Financial services firms worldwide and in Singapore are increasingly deploying artificial intelligence (AI) agents to accelerate loan approvals and shorten customer onboarding times, according to The Straits Times. Unlike traditional generative AI tools that require constant prompting, AI agents can make decisions, execute complex tasks, and manage workflows with minimal human intervention.
The distinction between traditional AI and agentic AI is significant in financial applications. Traditional AI might explain when a customer qualifies for a loan, while agentic AI can evaluate the customer, determine eligibility, and approve the loan within hours instead of days, experts told The Straits Times.
Manual data entry and paper-heavy processes have historically slowed loan approvals. Banks now use AI agents to process documents and conduct initial risk analysis before handing files to human employees, said Deb Deep Sengupta, area vice-president for South Asia at UiPath, a global software company developing AI and agentic automation software.
US-based Lake Michigan Credit Union deployed AI agents to handle data collection and file exceptions, reducing loan cycle times by 10 days, according to Sengupta. File exceptions occur when loan applications contain missing, incorrect, or outdated information that prevents approval under standard guidelines.
Intelligent credit underwriting for mortgages, auto loans, and small business loans represents another application area. AI agents can automatically aggregate and analyze applicant data from various sources, according to Dr Paul Beaumont, partner and data scientist at McKinsey & Company’s AI arm QuantumBlack.
Deutsche Bank in Germany uses agentic AI to achieve faster loan approvals while enhancing risk assessments by incorporating alternative data sources, Dr Beaumont noted. Salesforce ASEAN’s vice-president and chief technology officer for solutions Gavin Barfield added that loan discovery—the process of identifying and evaluating loan products tailored to a customer’s financial situation—can be automated with AI agents, allowing human loan officers to focus on advising borrowers and building trusted relationships.
Customer service represents another significant area for AI agent deployment. Insurance companies have deployed agentic AI for customer interactions, accelerating claims processing, said Priscilla Chong, Amazon Web Services Singapore managing director.
Bolttech, a Singapore-based insurtech company, uses agentic AI to power an advanced speech-to-speech chatbot that handles customer policy questions, processes routine claims, and responds to inquiries with near-instant response times.
Insurer Singlife partnered with Salesforce in October to launch an AI agent to boost customer service efficiency by providing faster and more accurate responses to queries. The deployment taps Salesforce’s Agentforce platform to access information from Singlife’s product manuals, training guides, and other materials—information that customer service executives would traditionally have to manually search through. Singlife is exploring expansion of agentic AI to its financial adviser representatives.

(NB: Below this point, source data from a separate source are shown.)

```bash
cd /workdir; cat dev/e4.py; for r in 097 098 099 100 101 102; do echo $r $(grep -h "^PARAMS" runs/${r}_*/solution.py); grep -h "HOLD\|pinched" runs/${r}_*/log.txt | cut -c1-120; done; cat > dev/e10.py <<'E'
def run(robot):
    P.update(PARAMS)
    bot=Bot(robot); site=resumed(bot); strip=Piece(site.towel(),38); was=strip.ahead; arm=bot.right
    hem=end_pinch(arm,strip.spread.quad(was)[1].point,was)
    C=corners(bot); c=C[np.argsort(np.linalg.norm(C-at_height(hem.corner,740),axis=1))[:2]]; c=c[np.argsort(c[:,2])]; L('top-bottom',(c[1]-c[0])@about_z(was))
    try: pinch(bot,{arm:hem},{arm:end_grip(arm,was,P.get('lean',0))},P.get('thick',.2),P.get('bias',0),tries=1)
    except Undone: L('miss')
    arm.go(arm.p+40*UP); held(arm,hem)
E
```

The Bank of Singapore launched an agentic AI tool in October to generate “source-of-wealth” reports, which detail a person’s or entity’s total assets and their origins. The tool reduces generation time from the usual 10 days to as little as one hour, allowing relationship managers to spend more time engaging clients and reviewing their portfolios.
AI agents enable enhanced fraud detection and response capabilities. According to Dr Beaumont, agents can monitor transaction streams in real-time, identify anomalous patterns, and instantly freeze compromised accounts, significantly reducing financial losses and protecting customers.
One of the most impactful applications is the ability to clear hundreds of thousands of alerts in seconds—a task that would take a human analyst 30 to 90 minutes per alert, Dr Beaumont noted.
AI agents are also automating know-your-customer (KYC) processes and augmenting anti-money laundering processes. Sengupta explained that AI agents can handle client due diligence by automating identity verification, matching entity data, and collecting required documentation.
Experts identified autonomous market analysis and trading with minimal human intervention, as well as role-specific agents serving as assistants to relationship managers and bank analysts, as potential future applications. Dr Beaumont noted that “banks are developing entirely new products that don’t yet exist in the market.”
Despite growing AI capabilities, human judgment remains critical. Sengupta emphasized that “in practice, financial services institutions follow a model where the AI executes the groundwork, a human validates the findings, and the AI then completes the workflow.”
Building rapport with customers remains fundamentally human work, particularly in wealth management and financial advisory. Chong stated: “Client relationships are built on trust, empathy, and deep understanding of individual circumstances – qualities that AI cannot replicate.”
Complex, high-stakes decisions will continue to rest with humans, who can apply nuanced judgment and ethical considerations, even as AI provides data-driven recommendations, according to Dr Beaumont.